A general view and a close-up of a partly colored stalagmite tower in Cueva de Ardales. Image credits Africa Pitarch Martí et al., (2021), PNAS.

The Cueva de Ardales cave in Málaga, Spain, is one of the most impressive and well-preserved examples of Paleolithic cave paintings in southwestern Europe. More than a thousand different representations have been found here, indicative of the cave being inhabited by many generations of early humans.

One stalagmite here was painted red ochre thousands of years before the emergence of modern humans in Europe, according to a new paper, and offers us a glimpse into the history and culture of the Neanderthals.

Man-made

It was first suggested that Neanderthals painted this stalagmite red in 2018, when an initial dating of the pigment showed it’s at least 64,800 years old. However, the results were contested, and “a scientific article said that perhaps these pigments were a natural thing,” explained co-author Francesco d’Errico for Agence France-Presse. It proposed that the markings were the result of iron oxide (iron) deposited by water infiltrating into the cave.

The new study shows that the deposition and composition patterns in this pigment are not consistent with natural processes. It was most likely applied through splattering (mixed with water) and blowing (in a powdered form).

Furthermore, the authors explain that pigment was repeatedly applied to the stalagmite over time, at least over ten millennia.

“[The findings] support the hypothesis that the Neanderthals came on several occasions, over several thousand years, to mark the cave with pigments,” said d’Errico, of the University of Bordeaux.

But they were likely not art in the way we understand the term. The markings themselves are different even from the cave art made by our ancestors thousands of years ago. Rather, the authors explain, these markings were “result of graphic behaviors intent on perpetuating the symbolic significance of a space.”

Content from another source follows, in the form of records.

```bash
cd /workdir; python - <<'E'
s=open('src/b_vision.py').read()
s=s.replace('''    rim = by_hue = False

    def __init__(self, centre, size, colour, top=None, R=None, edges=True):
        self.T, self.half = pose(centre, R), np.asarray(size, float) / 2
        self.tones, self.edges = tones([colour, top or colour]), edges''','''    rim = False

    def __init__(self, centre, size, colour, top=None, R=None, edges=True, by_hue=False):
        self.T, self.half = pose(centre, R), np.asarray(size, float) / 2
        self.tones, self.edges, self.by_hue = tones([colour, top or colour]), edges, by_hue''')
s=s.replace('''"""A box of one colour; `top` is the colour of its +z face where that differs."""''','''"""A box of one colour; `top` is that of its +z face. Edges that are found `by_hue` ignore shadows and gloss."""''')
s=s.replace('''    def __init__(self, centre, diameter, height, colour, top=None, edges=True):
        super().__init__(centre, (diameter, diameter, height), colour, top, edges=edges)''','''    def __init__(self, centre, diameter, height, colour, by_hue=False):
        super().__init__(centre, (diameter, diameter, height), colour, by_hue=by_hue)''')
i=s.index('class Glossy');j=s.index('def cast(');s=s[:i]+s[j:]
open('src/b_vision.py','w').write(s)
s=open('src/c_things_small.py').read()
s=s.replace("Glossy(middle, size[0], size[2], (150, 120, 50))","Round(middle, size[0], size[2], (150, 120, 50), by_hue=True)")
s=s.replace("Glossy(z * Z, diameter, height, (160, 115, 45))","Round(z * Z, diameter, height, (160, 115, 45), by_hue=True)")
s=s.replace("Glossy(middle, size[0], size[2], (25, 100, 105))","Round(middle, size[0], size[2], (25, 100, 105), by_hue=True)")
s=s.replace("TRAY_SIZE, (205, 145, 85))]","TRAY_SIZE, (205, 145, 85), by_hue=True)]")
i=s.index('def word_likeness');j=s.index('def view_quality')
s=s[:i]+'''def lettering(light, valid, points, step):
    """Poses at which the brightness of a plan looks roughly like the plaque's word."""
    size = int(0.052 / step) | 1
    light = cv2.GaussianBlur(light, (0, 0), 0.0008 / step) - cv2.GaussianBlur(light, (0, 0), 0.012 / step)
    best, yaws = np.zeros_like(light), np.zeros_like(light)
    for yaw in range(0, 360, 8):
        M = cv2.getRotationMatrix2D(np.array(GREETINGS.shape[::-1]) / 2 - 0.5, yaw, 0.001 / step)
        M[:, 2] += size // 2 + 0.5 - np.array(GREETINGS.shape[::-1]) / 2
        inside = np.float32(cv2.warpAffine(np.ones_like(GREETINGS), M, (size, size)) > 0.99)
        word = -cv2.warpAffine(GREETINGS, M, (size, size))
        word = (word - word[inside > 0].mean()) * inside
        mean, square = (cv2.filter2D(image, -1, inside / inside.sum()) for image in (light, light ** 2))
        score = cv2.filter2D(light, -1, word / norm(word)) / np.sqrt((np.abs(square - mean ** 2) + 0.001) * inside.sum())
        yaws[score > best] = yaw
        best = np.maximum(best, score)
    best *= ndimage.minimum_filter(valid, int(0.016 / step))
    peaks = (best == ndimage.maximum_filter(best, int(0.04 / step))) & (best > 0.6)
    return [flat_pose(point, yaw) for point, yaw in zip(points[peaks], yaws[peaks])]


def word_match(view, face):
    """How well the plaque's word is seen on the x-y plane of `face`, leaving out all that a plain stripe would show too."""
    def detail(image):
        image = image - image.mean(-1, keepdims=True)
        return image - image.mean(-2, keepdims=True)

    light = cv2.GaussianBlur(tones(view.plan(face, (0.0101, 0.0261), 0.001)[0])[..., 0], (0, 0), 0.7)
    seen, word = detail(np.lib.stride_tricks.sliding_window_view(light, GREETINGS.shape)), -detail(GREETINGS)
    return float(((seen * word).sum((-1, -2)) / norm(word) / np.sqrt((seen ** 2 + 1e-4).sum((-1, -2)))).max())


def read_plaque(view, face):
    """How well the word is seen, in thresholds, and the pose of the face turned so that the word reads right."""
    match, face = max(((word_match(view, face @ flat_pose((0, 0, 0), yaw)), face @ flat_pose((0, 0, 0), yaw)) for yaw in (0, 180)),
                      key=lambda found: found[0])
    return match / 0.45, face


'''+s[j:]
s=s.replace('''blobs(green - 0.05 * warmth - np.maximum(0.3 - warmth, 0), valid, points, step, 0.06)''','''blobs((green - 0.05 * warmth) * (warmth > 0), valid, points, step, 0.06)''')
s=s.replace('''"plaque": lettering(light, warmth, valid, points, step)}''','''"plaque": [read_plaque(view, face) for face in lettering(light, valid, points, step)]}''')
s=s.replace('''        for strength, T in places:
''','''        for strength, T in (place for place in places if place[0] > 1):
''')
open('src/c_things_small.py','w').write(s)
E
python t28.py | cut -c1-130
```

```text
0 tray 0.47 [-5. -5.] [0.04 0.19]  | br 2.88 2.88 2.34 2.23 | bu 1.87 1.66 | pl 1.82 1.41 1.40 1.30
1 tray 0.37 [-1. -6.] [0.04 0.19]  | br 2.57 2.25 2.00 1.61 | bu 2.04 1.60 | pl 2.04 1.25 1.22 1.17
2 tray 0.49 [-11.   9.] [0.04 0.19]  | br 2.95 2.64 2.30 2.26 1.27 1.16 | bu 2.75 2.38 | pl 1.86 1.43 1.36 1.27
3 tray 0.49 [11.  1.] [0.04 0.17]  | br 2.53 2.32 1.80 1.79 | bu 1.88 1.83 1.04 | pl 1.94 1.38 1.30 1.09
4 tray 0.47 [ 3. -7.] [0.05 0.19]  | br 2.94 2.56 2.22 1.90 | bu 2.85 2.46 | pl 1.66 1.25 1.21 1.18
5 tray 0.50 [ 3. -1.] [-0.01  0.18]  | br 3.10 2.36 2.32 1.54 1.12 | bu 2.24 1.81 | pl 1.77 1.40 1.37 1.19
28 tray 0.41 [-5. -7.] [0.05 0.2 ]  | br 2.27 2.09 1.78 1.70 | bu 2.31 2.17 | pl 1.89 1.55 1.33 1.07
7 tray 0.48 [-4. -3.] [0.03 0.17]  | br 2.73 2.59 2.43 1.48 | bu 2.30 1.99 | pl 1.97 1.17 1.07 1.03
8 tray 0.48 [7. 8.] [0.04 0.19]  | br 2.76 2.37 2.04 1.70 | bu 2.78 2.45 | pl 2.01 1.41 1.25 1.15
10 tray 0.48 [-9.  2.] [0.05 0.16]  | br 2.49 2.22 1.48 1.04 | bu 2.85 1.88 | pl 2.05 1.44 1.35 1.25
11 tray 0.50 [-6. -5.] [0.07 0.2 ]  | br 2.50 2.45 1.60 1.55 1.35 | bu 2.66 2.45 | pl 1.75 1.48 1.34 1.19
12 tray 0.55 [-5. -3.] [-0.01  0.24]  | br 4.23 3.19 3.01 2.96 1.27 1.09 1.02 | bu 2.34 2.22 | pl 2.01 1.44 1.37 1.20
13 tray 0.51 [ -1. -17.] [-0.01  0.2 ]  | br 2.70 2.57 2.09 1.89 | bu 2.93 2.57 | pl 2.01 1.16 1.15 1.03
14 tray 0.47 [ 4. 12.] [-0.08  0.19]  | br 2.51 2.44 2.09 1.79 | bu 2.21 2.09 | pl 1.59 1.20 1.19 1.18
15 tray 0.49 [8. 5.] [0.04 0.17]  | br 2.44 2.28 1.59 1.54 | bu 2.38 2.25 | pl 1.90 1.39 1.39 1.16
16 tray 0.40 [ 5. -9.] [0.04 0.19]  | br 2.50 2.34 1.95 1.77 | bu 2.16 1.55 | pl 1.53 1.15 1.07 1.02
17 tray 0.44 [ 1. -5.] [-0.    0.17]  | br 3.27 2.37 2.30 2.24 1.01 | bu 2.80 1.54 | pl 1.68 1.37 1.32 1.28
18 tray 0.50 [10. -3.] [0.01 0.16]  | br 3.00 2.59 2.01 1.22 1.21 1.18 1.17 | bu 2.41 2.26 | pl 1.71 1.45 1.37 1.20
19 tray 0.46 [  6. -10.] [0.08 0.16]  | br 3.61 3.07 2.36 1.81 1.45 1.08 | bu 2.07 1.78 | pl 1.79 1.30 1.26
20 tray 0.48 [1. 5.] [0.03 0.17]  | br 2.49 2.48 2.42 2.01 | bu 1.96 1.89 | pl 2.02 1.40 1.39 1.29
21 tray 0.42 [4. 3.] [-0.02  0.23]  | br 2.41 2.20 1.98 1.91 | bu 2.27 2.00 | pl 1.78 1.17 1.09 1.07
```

While the markings do seem to have been culturally or symbolically significant, we don’t actually know why, or what they meant. Even so, the study showcases how the Neanderthals were not necessarily as simple as we’ve come to think of them. They were capable of manufacturing and using advanced tools, making art, and using language.

The paper “The symbolic role of the underground world among Middle Paleolithic Neanderthals” has been published in the journal PNAS.